Digital first: Das Bankmodell der Zukunft
Die grösste Veränderung betrifft jedoch nicht die Anzahl der Filialen oder die Dichte des Netzes. Privatkundenbanken müssen ihre physischen Verkaufsstellen in ein digital gesteuertes Outbound-Verkaufsmodell einbetten, um eine effektivere Kundenakquise zu ermöglichen. Im Bankmodell der Zukunft wird somit die Kundenansprache umgekehrt: Anstatt durch die besten Standorte möglichst viele Kunden in die Filialen zu locken, werden zukünftig durch gezieltes Online-Marketing Kundenkontakte gewonnen. Solche Modelle könnten trotz dünnerem Filialnetz den Kundenkontakt von derzeit ~15-25 % auf bis zu 75 % erhöhen.

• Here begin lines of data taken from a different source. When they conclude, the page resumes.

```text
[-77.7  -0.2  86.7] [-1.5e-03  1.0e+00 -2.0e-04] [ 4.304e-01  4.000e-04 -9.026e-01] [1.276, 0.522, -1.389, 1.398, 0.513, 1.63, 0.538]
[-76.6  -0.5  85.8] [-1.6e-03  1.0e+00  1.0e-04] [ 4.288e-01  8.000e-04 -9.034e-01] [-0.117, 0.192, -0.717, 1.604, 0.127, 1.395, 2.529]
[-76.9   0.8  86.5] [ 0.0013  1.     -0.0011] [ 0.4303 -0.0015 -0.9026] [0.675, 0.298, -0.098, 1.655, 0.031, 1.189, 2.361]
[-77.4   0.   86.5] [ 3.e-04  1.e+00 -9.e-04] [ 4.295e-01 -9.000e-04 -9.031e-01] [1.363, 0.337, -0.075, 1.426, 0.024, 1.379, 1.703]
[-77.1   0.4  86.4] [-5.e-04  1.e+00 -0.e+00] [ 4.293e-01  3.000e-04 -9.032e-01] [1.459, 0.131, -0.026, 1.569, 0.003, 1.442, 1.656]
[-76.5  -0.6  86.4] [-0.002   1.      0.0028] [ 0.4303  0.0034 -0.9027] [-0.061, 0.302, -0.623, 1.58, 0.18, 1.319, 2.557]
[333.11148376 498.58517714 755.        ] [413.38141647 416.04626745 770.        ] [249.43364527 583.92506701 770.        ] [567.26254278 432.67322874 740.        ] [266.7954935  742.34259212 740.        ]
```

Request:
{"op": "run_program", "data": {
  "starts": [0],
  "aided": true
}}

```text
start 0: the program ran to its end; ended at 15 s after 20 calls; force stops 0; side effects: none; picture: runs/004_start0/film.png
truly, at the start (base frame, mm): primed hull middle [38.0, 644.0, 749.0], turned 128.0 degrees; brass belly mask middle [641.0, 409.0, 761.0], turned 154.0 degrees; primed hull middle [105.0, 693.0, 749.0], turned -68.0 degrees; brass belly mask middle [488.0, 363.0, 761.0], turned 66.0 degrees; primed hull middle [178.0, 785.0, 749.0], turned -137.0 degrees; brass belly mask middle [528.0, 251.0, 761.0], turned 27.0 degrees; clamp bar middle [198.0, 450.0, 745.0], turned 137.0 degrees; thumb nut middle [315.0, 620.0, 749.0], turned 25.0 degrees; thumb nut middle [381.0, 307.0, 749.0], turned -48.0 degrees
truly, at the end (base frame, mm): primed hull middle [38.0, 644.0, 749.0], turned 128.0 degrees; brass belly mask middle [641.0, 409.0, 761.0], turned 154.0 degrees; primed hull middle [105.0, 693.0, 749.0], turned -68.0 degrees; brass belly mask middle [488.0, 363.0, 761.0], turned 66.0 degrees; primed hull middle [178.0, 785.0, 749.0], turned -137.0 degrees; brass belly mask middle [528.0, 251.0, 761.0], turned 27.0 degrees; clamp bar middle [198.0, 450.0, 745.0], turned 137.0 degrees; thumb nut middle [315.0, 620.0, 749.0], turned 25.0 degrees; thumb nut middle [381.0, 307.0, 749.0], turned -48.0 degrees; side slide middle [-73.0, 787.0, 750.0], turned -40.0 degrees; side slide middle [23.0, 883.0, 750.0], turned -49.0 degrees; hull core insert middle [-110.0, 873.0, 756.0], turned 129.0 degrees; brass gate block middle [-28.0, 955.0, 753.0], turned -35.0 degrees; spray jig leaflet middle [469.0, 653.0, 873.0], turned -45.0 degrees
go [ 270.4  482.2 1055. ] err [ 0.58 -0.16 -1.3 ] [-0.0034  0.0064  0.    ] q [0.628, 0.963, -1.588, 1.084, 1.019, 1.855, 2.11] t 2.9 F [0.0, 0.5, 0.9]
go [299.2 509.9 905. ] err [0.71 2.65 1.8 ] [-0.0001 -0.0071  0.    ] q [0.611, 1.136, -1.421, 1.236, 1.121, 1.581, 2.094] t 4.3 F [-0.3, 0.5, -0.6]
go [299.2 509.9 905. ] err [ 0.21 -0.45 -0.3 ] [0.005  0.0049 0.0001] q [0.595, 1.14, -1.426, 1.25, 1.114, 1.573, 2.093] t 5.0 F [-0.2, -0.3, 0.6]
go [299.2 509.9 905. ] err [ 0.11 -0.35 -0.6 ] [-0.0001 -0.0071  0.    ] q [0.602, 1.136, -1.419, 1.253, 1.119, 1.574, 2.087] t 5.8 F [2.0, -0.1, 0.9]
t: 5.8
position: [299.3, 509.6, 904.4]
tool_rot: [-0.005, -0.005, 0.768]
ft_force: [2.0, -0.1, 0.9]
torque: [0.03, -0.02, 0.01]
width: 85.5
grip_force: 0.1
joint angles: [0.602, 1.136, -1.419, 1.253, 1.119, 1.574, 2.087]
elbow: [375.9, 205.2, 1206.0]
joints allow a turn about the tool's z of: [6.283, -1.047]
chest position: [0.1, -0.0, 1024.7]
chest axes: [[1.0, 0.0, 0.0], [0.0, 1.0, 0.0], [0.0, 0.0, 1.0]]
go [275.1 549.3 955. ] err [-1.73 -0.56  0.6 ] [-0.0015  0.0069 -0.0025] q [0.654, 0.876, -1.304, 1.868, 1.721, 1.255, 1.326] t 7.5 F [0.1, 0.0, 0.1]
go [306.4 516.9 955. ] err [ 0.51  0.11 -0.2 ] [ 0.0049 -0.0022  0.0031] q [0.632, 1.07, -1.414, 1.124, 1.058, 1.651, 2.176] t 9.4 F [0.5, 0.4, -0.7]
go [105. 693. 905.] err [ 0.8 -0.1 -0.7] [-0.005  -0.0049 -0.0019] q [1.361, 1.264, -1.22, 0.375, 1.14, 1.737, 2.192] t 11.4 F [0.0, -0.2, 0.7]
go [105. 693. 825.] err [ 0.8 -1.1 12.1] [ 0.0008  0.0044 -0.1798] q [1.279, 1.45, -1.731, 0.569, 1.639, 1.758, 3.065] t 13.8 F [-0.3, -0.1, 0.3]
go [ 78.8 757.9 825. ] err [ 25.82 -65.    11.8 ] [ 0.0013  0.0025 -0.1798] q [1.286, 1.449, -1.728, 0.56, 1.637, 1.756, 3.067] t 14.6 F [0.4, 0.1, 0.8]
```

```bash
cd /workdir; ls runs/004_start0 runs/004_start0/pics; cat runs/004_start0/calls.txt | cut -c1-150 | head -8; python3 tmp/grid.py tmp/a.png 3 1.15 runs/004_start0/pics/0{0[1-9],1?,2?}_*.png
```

Schweizer Retailbanken haben bereits früh damit begonnen, ihr Angebot etwa im Kartengeschäft neuen Kundenbedürfnissen anzupassen und zu digitalisieren. Allerdings stehen auch die Schweizer Institute vor wichtigen Herausforderungen. Es müssen neue profitable Ertragsquellen gefunden werden, da die bisherigen Quellen immer weniger hergeben. Preissteigerungen sind auch im Swiss Banking bei den meisten Produkten nicht mehr möglich. Ausserdem ist die Digitalisierung mitnichten bereits abgeschlossen: Die Branche wird den Vertrieb mit Hochdruck weiter digitalisieren müssen. Dazu gehört etwa, flexible Plattformen aufzubauen, die sich mit (FinTech-) Partnern verbinden lassen. Dadurch könnten Banken viel schneller neue Kundenlösungen an den Markt bringen.
Mit der digitalen Transformation im Bankensektor werden sich die Geschäftsmodelle von Filial- und Direktbanken zunehmend ähnlicher. Traditionelle Banken sollten ihre Filialen als zentrale Anlaufstelle in ein digitalisiertes Vertriebsmodell einbetten, um nicht vom Wettbewerb der Direkt- und Neobanken abgehängt zu werden. Diese sind hingegen gefragt, ihr Angebot an profitablen und individualisierten Dienstleistungen weiter auszubauen, anstatt vorrangig auf grenzenloses Kundenwachstum zu setzen.